Asymptomatic patients (119) with catheter-acquired bacteriuria were randomly assigned to receive no therapy, a single dose (320-1600 mg) of therapy with trimethoprim-sulfamethoxazole, or 10 days (160-800 mg twice daily) of therapy. Thirty-two patients with lower tract symptoms alone received a single dose or 10 Trifamox 500 Mg Precio days of therapy, and 10 patients with upper tract symptoms or signs received 10 days of therapy.

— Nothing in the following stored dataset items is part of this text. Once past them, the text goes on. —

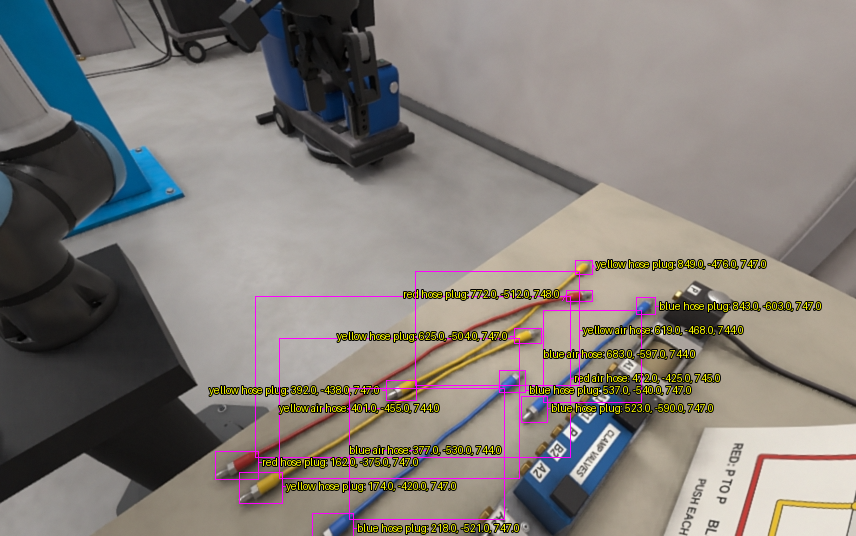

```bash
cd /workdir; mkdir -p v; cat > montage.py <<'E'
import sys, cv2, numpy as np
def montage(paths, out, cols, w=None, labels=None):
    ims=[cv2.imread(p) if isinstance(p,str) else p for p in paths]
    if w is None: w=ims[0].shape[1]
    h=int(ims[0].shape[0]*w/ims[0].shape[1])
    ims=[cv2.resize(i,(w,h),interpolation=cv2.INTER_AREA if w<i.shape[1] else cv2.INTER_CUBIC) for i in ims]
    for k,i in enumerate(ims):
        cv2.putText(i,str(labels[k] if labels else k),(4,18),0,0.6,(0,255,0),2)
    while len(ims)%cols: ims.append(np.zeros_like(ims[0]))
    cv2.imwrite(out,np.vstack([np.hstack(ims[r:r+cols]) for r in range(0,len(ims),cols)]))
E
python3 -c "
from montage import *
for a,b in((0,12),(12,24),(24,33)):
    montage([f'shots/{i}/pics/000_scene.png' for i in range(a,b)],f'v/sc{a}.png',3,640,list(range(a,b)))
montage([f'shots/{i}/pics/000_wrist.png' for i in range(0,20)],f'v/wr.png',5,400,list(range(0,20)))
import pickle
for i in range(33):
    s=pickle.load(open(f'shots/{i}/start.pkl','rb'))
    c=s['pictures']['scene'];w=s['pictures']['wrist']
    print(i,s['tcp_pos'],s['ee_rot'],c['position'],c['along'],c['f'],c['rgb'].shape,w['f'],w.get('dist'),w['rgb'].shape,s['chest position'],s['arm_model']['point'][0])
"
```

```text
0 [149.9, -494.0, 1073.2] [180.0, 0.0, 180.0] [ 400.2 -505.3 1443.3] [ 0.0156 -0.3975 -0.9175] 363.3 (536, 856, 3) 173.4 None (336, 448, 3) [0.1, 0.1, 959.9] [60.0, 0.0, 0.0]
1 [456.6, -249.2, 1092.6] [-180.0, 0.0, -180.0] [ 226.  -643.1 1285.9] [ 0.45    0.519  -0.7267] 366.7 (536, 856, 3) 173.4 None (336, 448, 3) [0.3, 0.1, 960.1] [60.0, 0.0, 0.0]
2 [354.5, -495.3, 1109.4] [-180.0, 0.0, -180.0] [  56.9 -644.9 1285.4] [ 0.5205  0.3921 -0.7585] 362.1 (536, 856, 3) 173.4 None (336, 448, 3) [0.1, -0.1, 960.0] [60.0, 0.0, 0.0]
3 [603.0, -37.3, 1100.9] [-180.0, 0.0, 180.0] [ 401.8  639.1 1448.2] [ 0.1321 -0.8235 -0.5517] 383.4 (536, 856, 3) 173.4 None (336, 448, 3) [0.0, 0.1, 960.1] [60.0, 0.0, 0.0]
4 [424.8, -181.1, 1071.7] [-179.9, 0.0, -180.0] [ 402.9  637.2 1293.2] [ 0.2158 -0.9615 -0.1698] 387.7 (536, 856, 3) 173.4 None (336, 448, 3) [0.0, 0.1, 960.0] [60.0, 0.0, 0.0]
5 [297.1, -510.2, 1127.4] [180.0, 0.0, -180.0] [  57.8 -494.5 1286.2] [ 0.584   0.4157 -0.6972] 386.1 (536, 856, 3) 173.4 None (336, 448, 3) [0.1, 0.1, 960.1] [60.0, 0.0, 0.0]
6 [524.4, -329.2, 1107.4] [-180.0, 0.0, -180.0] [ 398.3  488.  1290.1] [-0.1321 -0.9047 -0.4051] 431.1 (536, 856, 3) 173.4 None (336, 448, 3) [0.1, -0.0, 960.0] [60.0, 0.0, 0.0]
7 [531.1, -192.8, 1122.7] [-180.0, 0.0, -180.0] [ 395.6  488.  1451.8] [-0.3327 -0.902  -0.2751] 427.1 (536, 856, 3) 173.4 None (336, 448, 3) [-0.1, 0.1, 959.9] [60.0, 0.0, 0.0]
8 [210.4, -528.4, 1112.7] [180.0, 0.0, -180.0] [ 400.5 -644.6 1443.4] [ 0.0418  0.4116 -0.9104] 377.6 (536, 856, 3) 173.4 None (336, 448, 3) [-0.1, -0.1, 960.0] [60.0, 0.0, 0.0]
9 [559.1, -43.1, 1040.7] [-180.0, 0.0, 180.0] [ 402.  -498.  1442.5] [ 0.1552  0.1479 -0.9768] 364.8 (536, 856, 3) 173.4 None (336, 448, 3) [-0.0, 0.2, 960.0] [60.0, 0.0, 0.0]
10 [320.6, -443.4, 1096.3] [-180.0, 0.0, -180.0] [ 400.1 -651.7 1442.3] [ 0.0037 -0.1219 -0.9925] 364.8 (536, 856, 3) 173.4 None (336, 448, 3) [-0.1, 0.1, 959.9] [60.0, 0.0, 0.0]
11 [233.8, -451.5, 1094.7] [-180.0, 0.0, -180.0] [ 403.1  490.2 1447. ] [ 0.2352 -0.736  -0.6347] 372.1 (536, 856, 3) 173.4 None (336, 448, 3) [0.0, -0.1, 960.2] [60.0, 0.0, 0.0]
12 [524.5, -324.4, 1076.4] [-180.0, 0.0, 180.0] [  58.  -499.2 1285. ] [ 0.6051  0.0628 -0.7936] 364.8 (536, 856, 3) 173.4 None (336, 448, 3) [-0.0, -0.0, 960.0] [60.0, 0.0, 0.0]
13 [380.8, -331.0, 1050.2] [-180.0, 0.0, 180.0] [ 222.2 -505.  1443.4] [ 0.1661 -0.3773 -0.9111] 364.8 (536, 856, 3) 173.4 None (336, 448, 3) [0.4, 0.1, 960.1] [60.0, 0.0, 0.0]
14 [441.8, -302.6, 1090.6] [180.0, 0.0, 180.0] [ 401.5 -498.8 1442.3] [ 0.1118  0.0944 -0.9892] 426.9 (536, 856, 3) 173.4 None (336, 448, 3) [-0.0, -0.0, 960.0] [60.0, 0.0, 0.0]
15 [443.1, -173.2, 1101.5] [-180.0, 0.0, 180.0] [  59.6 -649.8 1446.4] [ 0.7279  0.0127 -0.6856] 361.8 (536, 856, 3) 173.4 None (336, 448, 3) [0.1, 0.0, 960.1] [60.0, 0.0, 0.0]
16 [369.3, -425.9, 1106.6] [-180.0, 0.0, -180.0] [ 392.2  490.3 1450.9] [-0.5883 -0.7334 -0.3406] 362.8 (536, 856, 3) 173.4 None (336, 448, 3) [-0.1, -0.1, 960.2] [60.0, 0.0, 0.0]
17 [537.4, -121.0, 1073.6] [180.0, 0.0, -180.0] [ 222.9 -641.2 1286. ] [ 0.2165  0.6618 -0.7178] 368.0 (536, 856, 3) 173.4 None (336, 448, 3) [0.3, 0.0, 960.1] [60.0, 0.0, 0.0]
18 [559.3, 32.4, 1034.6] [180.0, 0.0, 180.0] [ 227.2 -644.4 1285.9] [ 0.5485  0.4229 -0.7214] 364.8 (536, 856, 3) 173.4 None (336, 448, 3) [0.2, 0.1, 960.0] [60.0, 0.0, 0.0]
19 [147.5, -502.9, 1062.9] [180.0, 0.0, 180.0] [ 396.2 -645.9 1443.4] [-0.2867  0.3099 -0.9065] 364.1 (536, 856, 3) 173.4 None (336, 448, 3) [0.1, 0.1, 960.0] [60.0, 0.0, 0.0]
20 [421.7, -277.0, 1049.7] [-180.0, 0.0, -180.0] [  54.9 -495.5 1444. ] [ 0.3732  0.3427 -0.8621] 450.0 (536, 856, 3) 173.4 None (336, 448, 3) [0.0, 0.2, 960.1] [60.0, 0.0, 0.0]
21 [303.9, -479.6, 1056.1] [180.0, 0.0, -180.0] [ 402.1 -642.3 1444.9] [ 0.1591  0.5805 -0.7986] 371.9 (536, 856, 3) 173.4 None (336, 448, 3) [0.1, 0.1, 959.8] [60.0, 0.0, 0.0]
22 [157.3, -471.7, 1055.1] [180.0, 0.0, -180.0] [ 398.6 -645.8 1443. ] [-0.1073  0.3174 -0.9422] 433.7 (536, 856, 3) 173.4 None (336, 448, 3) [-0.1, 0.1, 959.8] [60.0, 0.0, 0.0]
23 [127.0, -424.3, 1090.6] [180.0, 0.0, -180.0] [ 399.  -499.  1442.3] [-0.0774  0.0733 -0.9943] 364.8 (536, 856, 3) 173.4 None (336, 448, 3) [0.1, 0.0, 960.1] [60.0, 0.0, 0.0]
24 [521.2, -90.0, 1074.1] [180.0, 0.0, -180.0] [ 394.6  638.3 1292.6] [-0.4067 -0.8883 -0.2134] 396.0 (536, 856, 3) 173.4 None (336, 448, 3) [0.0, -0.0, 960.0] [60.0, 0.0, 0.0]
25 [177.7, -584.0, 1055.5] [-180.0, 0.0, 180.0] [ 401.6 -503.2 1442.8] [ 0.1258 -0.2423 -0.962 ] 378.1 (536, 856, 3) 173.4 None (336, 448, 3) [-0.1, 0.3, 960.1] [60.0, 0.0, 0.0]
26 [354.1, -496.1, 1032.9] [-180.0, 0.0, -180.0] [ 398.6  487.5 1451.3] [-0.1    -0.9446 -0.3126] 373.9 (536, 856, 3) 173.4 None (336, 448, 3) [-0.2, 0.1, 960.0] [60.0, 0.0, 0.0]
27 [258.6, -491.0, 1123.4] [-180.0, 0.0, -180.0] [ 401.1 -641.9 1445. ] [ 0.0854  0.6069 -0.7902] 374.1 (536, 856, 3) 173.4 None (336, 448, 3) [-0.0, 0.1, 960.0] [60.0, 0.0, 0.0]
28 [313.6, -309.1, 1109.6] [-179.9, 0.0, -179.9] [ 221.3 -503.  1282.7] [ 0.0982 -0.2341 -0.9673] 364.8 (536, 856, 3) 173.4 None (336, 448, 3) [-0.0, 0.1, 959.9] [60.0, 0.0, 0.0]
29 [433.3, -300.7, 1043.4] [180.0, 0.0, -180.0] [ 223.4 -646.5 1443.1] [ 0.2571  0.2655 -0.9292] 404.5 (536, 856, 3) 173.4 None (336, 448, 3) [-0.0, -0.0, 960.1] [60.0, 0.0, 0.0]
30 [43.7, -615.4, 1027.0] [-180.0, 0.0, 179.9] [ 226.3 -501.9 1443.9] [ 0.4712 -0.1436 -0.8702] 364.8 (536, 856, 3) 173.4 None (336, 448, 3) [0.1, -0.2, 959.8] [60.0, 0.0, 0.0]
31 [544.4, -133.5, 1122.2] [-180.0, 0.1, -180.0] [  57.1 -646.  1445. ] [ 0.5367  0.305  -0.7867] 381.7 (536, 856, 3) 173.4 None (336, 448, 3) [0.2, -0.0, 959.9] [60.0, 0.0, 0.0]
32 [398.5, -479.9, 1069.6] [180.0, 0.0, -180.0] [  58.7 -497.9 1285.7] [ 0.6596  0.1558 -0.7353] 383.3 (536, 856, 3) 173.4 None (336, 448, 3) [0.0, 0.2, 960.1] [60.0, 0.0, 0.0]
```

trimoks fort 20 tablet 2016-08-11

The activities of three sulphonamides and trimethoprim against strains of Pseudomonas aeruginosa have been studied. Sulphadiazine had most activity, sulphadimidine had little, and the activity of sulphamethoxazole was intermediate. According to their sensitivity to sulphamethoxazole, strains were divided into two groups: "highly resistant" (16%, MIC greater than 1000 microgram per ml) and "moderately resistant" (84%, MIC less than or equal to 1000 microgram per ml). The former were resistant on disk testing to Sulphatriad 300 microgram. Sulphamethoxazole and trimethoprim did not act in synergy against them. The moderately resistant strains were sensitive to Sulphatriad; trimethoprim and sulphamethoxazole showed marked synergy against them in agar-plate dilution tests. The concentrations of trimethoprim and sulphamethoxazole necessary for synergy lay for each drug within the range of concentrations at which they have been found in urine Penamox Drug , and the ratio of their MICs when acting in synergy was similar to the ratio of their concentrations in urine. It is suggested that a disk containing trimethoprim and sulphamethoxazole in a ratio of 1 : 2 rather than 1 : 20 would be more appropriate when testing strains from urine for their sensitivity to co-trimoxazole.

trimoks 80 mg 2015-04-01

To identify the prevalent serotypes causing invasive pneumococcal disease in children of SAARC countries, to determine the coverage of Chloramphenicol Brand Name these serotypes by the available vaccines, and to determine the antibiotic resistance pattern of Streptococcus pneumoniae.

trimoks 240 mg 2015-12-17

The in vitro activity of CEM-101, a new fluoroketolide, was determined against Gram-positive organisms with various macrolide susceptibility profiles. Experiments for determination of the MICs and minimum bactericidal concentrations (MBCs), timed killing, single-step and multistep mutation rates, the erythromycin induction of resistance, postantibiotic effect (PAE), and drug interactions were performed for CEM-101; and the results were compared to those obtained with telithromycin, macrolides, and lincosamides. The MBCs of CEM-101 remained lower overall than those of telithromycin, and CEM-101 displayed a 2-fold greater potency than the ketolide. Timed-killing curve testing showed that CEM-101 had greater bactericidal activity than telithromycin (a >or=3-log(10)-CFU/ml decrease in the initial inoculum at 24 h) against the staphylococcal isolates tested. The propensity of CEM-101 to cause resistance was low, as determined from the rates of resistance determined in single-step mutational studies (<10(-8) or 10(-9)). In multipassaging studies, mutants of two strains (both of which were USA300 isolates) resistant to CEM-101 emerged. That number was comparable to the number resistant to clindamycin but less than the number resistant to telithromycin. Erythromycin induced CEM-101 resistance in Staphylococcus aureus and Streptococcus pneumoniae, similar to telithromycin; however, in seven of eight beta-hemolytic streptococci, CEM-101 resistance induction was not observed. CEM-101 showed a significant concentration- and exposure-dependent PAE against the strains tested, with the values ranging from 2.3 to 6.1 h for Gram-positive organisms (these times were longer than those for telithromycin). No antagonism was found in synergy analyses, with enhanced inhibition being most noted for combinations with CEM-101 and ceftriaxone, gentamicin, and trimethoprim-sulfamethoxazole. Overall, this new antimicrobial agent (CEM-101) showed good antimicrobial characteristics compared with those of the agents in its class and exhibited measured parameter values similar or superior to those of utilized comparators, indicating that CEM-101 Klion 500 Mg warrants further clinical evaluation.